Coplan produced Mississippi born Rob Blackledge's solo album Inside These Walls and Love & Theft's debut disc World Wide Open.

“I produced a solo album with Rob after we first started writing together,” Coplan recalled.

But it was the Love & Theft disc that was his biggest earner.

“I produced their first album and wrote their first #1 single Angel Eyes ,” Coplan confessed.

“It was pretty good - a wonderful thing to happen for me and Eric Gunderson from Love & Theft . You write a bunch of songs with people – you never know which are going to be successful. We were super excited that one made its way through. It was Eric's first single out - he was thrilled to have his song come out and be successful. We were very blessed.”

So blessed that Blackjack Billy loaned their Nashville born drummer Brad Cummings to Love & Theft for their Australian tour when their drummer failed to score a visa on time.

Coplan's prolific production and song-writing adorned projects by fellow Canadians The Moffatts, Carolina Rain , Kim Wilde, Serena Ryder, Laura Bell Bundy, The Bahamen , Amber, Bowling for Soup , Nick Carter, She Moves and Disney movies.

“I'm somewhat responsible for Lindsay Lohan having a brief music career,” Coplan confessed.

“She did a movie called Freaky Friday a little over 10 years ago.
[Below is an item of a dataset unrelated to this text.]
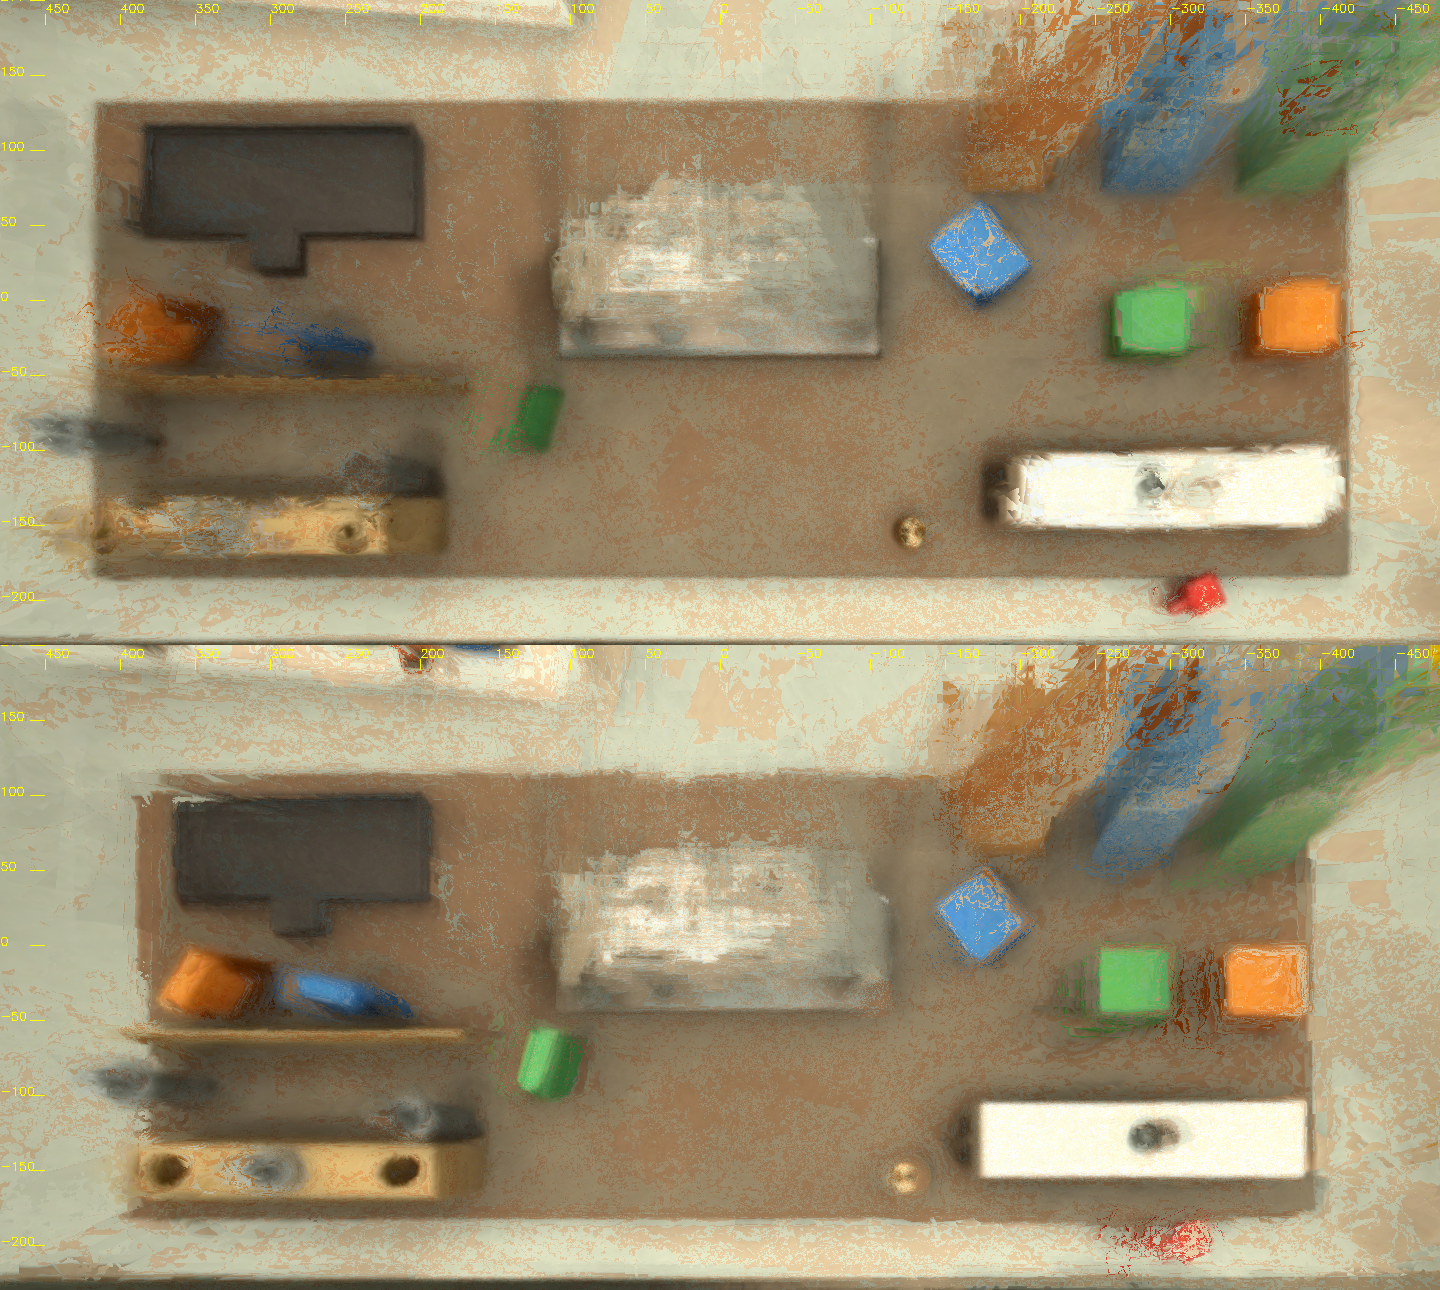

In the last scene she does a song Ultimate I wrote with Robert Ellis Orrall. I became good friends with him after making trips down to Nashville from New York . It became a big hit on the Disney radio channel. She started getting all these record deal offers because she played the character in the movie that sings the song. She actually sang it but her music career didn't last long.”

More memorable musically were his work with singing actress Laura Bell Bundy and Serena Ryder.

“Laura was great, we had a lot of fun,” Coplan says of the Broadway belle.

“Serena Ryder was also great. We're lucky to have opportunities to write with different artists and songwriters - you just have a few hours with them. It's so strange you have to sit in a room with someone you just met. But with Serena we connected really well. I got five hours with her. We wrote a really cool song Mary Go Around on her fourth album Harmony.

Fellow Blackjack Billy writers Blackledge and Missouri born Noll Billings have also been successful outside the band.

Blackledge wrote Love & Theft's debut Top 10 single Runaway with Stephen Barker Liles and Canaan Smith.

And he also penned Texan Kevin Fowler's recent #1 hit How Country Are Ya with Billings .

Ironically, Fowler is a leader of the Texan Red Dirt musical movement, not to be mistaken with Blackjack Billy being dubbed Redneck Rock by their marketeers.

Redneck Rock , of course, was the seventies Texas sub-genre created by Shotgun Willie Nelson, Ray Wylie Hubbard, Jerry Jeff Walker and the recently deceased Steve Fromholz.

“We through redneck rock sounded good,” Coplan revealed.

“We have two down home country boys in the band and three rockers with a rock background. Redneck rock seemed accurate - like Red Dirt .”

So who else is in the band?

Bassist Patrick Cornell is from Ohio .

“Noll and Rob and I met as songwriters, that's why we started a band,” Coplan explained.

“We never thought we would want to be in a band but we clicked so well as songwriters and did a show for fun. We found Brad and Patrick and hit the road.”